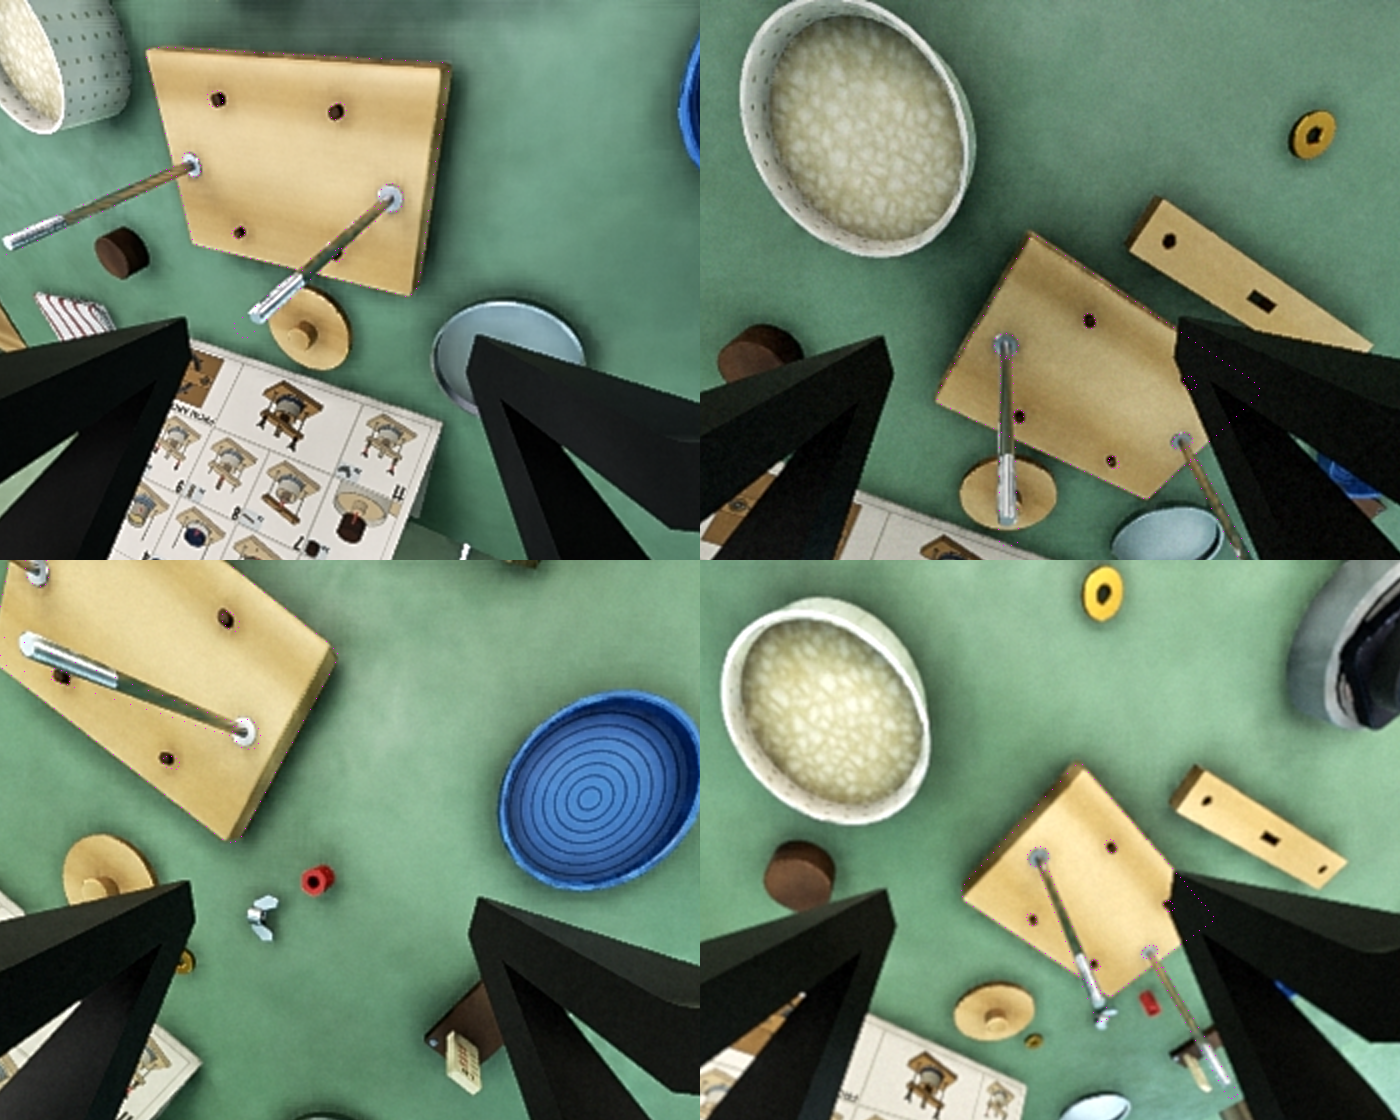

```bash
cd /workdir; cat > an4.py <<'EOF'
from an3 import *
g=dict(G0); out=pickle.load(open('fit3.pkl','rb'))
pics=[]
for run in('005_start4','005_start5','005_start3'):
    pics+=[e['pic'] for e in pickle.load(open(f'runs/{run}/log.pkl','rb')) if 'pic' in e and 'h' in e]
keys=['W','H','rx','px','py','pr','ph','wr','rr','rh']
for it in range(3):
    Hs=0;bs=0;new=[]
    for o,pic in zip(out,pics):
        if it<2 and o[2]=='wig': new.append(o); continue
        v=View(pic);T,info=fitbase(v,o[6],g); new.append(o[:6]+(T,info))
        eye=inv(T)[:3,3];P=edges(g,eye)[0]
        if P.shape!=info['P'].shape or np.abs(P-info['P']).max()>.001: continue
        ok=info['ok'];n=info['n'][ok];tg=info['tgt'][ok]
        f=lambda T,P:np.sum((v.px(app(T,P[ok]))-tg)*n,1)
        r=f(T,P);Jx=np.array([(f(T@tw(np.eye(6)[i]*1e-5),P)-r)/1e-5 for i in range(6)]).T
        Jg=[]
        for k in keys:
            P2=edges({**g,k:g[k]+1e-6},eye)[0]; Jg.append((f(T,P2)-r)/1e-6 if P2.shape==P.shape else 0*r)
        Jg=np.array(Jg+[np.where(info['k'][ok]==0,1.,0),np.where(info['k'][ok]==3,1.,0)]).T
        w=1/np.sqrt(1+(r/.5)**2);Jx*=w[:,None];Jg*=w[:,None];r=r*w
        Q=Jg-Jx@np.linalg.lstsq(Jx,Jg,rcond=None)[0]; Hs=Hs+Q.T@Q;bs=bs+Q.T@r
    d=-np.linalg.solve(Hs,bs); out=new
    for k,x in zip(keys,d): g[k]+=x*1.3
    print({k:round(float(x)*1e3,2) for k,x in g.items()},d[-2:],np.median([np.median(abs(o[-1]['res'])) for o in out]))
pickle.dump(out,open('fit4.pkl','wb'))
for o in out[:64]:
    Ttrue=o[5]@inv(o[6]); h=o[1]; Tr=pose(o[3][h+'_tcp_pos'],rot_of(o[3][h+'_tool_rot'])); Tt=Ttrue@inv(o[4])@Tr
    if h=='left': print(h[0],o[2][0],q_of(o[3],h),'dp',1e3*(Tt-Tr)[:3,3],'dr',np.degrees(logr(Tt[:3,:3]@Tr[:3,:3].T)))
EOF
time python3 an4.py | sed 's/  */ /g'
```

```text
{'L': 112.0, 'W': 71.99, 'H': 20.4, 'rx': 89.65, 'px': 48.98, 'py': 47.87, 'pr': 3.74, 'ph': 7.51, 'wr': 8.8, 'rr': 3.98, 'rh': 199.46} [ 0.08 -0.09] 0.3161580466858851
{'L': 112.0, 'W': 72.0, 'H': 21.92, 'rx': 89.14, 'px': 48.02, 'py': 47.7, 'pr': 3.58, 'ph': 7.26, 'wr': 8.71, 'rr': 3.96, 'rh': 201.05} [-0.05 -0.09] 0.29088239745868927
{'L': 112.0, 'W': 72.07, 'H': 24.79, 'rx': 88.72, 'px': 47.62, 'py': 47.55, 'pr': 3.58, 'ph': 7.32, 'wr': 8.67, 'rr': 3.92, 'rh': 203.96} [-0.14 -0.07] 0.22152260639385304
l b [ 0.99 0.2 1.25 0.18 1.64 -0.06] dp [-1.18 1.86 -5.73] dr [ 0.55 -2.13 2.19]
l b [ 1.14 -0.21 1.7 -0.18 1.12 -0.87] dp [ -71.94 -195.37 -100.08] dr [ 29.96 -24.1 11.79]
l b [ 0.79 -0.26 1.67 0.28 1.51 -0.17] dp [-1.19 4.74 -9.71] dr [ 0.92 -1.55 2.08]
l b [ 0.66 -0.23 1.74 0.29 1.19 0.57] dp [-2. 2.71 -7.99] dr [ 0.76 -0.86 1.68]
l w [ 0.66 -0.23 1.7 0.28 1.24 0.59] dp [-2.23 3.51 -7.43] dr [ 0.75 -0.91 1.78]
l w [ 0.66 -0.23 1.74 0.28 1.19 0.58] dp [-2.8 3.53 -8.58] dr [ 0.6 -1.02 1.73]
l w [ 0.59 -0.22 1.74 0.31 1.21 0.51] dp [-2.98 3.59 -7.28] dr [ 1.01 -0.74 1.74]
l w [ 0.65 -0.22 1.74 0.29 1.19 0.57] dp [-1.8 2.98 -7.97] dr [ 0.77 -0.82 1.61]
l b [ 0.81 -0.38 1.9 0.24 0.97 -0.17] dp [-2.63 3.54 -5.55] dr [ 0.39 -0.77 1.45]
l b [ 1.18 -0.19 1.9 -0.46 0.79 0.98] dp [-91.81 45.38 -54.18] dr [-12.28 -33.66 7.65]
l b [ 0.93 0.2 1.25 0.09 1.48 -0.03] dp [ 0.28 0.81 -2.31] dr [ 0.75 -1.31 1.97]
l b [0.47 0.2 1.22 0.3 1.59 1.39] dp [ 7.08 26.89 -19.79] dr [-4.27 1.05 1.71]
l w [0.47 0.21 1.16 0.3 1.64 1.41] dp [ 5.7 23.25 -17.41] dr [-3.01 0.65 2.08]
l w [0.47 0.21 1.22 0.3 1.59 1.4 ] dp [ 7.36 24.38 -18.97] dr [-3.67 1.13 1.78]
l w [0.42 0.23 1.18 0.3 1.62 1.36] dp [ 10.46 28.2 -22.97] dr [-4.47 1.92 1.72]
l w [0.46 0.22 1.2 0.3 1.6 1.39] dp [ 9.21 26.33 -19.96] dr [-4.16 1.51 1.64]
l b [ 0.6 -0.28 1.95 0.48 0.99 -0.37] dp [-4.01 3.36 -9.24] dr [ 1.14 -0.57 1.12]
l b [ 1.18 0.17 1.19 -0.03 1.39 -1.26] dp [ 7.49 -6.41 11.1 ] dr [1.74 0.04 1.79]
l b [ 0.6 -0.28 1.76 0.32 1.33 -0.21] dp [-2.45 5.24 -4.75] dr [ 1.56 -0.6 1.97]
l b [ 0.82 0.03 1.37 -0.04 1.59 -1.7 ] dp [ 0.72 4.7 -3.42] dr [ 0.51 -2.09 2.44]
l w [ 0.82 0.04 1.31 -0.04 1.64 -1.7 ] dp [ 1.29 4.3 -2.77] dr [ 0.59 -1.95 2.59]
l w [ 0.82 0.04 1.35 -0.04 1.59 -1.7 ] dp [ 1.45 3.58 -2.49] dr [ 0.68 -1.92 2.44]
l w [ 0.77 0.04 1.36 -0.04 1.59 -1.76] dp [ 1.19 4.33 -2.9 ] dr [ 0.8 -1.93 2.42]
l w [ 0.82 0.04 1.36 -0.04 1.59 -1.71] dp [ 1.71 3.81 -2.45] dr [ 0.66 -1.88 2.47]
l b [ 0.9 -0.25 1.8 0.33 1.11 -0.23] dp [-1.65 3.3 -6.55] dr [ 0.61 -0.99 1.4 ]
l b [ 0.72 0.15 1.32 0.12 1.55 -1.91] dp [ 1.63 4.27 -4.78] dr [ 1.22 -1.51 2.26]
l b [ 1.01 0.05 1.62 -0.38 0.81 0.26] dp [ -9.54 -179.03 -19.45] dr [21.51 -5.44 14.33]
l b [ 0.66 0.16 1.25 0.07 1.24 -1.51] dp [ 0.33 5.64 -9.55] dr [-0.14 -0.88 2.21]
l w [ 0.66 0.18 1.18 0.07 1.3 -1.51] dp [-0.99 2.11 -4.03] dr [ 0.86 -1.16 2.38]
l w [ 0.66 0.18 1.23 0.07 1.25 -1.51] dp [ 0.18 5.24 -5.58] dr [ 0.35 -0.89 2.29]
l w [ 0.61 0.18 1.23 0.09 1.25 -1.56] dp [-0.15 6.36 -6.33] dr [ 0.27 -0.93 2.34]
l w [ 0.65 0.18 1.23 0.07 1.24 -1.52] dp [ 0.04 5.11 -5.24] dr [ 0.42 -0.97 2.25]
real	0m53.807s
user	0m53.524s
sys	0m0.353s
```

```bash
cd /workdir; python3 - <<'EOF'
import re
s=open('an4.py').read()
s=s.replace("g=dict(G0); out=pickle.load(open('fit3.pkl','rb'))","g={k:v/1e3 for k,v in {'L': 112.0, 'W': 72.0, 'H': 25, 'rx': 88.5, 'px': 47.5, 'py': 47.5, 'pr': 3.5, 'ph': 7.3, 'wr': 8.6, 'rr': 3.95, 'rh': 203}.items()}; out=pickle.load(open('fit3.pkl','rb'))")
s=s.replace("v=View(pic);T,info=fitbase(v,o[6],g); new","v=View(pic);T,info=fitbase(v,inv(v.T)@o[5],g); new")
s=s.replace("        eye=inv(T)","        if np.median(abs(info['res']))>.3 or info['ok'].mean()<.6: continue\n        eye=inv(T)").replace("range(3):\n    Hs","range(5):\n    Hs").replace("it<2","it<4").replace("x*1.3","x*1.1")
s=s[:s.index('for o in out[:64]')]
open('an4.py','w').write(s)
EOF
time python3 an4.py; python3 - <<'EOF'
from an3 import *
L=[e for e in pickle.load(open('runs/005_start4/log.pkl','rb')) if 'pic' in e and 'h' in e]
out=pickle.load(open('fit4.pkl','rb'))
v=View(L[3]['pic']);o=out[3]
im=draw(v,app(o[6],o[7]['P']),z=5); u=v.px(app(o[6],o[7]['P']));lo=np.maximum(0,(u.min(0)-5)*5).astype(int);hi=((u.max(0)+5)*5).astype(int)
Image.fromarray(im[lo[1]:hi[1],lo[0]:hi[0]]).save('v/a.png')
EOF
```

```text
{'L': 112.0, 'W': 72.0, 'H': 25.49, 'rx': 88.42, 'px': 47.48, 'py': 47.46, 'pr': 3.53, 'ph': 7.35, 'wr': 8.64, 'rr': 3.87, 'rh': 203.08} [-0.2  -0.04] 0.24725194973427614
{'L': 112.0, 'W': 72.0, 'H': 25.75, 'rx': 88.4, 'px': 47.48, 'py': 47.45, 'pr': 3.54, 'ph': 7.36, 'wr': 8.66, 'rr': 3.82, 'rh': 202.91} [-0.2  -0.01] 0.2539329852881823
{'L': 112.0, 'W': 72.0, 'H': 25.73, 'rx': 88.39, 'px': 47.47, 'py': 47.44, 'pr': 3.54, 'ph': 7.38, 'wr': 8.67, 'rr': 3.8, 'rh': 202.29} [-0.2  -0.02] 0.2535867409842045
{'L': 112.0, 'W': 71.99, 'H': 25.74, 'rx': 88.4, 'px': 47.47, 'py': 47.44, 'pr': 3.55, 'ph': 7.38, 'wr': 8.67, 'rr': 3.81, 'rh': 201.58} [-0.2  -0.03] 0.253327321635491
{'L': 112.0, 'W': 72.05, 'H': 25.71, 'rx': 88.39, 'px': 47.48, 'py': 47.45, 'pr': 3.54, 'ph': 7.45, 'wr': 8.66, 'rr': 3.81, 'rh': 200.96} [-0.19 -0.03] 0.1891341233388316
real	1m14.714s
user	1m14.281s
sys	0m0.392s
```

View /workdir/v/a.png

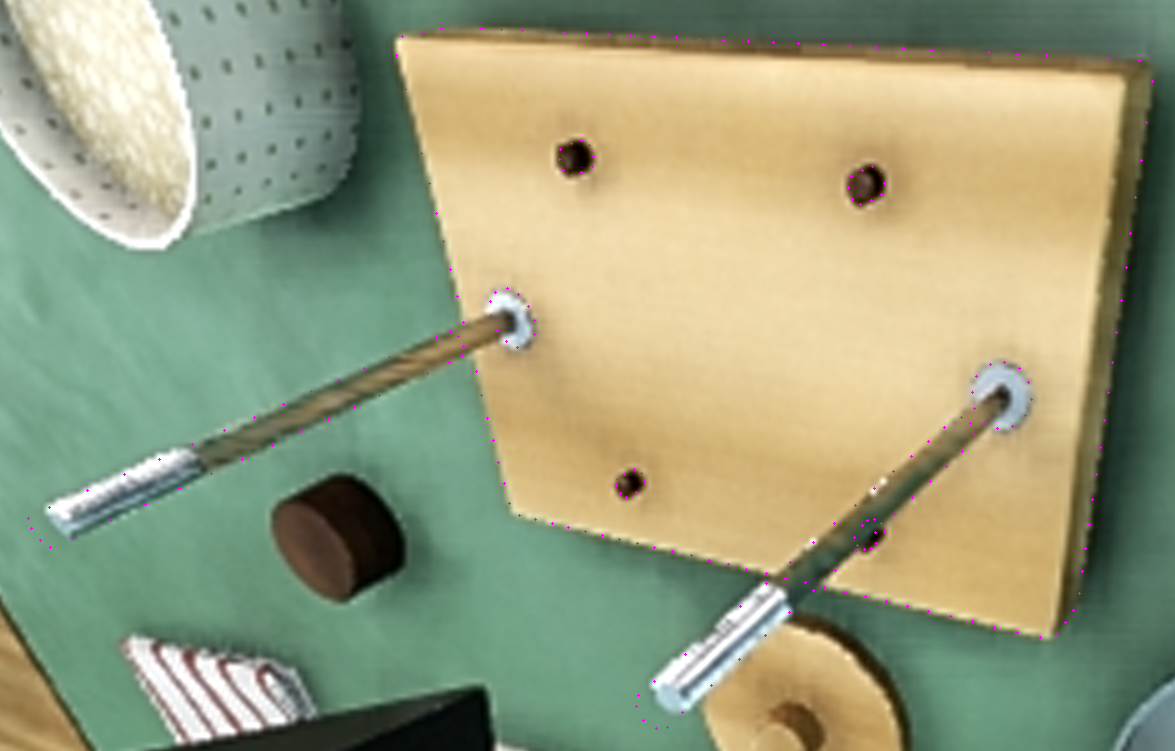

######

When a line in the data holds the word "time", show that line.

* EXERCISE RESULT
time python3 an4.py | sed 's/  */ /g'
time python3 an4.py; python3 - <<'EOF'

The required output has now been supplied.